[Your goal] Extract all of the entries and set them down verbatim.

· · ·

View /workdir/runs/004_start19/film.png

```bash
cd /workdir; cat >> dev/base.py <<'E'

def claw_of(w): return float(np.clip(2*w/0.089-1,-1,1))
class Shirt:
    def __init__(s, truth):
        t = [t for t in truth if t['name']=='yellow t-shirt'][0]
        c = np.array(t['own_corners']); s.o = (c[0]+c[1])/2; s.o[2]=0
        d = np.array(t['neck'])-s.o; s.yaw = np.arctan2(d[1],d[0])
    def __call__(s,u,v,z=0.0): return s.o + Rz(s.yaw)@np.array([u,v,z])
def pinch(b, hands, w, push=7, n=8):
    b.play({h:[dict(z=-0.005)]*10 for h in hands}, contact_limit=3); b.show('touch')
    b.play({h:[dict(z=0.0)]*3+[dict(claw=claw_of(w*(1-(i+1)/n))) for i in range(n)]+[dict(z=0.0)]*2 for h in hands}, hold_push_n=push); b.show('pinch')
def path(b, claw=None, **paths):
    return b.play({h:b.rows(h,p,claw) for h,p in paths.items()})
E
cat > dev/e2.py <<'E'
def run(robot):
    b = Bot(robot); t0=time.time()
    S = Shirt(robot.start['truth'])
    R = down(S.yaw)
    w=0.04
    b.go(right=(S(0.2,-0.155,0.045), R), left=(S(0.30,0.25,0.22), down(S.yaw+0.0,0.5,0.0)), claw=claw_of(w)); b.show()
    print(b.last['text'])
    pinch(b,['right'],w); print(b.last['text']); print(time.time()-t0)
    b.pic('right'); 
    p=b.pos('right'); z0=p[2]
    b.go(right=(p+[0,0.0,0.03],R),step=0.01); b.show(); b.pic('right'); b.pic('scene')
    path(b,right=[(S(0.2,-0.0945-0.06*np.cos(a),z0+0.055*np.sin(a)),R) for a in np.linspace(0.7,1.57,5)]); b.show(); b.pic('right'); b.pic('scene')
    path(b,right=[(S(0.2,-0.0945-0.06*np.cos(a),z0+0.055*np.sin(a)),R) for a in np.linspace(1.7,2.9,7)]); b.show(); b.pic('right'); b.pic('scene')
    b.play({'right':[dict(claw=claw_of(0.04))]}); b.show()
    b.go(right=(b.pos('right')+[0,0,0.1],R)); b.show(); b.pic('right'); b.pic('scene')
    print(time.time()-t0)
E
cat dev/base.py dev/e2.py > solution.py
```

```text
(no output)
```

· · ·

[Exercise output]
View /workdir/runs/004_start19/film.png

```bash
cd /workdir; cat >> dev/base.py <<'E'

def claw_of(w): return float(np.clip(2*w/0.089-1,-1,1))
class Shirt:
    def __init__(s, truth):
        t = [t for t in truth if t['name']=='yellow t-shirt'][0]
        c = np.array(t['own_corners']); s.o = (c[0]+c[1])/2; s.o[2]=0
        d = np.array(t['neck'])-s.o; s.yaw = np.arctan2(d[1],d[0])
    def __call__(s,u,v,z=0.0): return s.o + Rz(s.yaw)@np.array([u,v,z])
def pinch(b, hands, w, push=7, n=8):
    b.play({h:[dict(z=-0.005)]*10 for h in hands}, contact_limit=3); b.show('touch')
    b.play({h:[dict(z=0.0)]*3+[dict(claw=claw_of(w*(1-(i+1)/n))) for i in range(n)]+[dict(z=0.0)]*2 for h in hands}, hold_push_n=push); b.show('pinch')
def path(b, claw=None, **paths):
    return b.play({h:b.rows(h,p,claw) for h,p in paths.items()})
E
cat > dev/e2.py <<'E'
def run(robot):
    b = Bot(robot); t0=time.time()
    S = Shirt(robot.start['truth'])
    R = down(S.yaw)
    w=0.04
    b.go(right=(S(0.2,-0.155,0.045), R), left=(S(0.30,0.25,0.22), down(S.yaw+0.0,0.5,0.0)), claw=claw_of(w)); b.show()
    print(b.last['text'])
    pinch(b,['right'],w); print(b.last['text']); print(time.time()-t0)
    b.pic('right'); 
    p=b.pos('right'); z0=p[2]
    b.go(right=(p+[0,0.0,0.03],R),step=0.01); b.show(); b.pic('right'); b.pic('scene')
    path(b,right=[(S(0.2,-0.0945-0.06*np.cos(a),z0+0.055*np.sin(a)),R) for a in np.linspace(0.7,1.57,5)]); b.show(); b.pic('right'); b.pic('scene')
    path(b,right=[(S(0.2,-0.0945-0.06*np.cos(a),z0+0.055*np.sin(a)),R) for a in np.linspace(1.7,2.9,7)]); b.show(); b.pic('right'); b.pic('scene')
    b.play({'right':[dict(claw=claw_of(0.04))]}); b.show()
    b.go(right=(b.pos('right')+[0,0,0.1],R)); b.show(); b.pic('right'); b.pic('scene')
    print(time.time()-t0)
E
cat dev/base.py dev/e2.py > solution.py
```

```text
(no output)
```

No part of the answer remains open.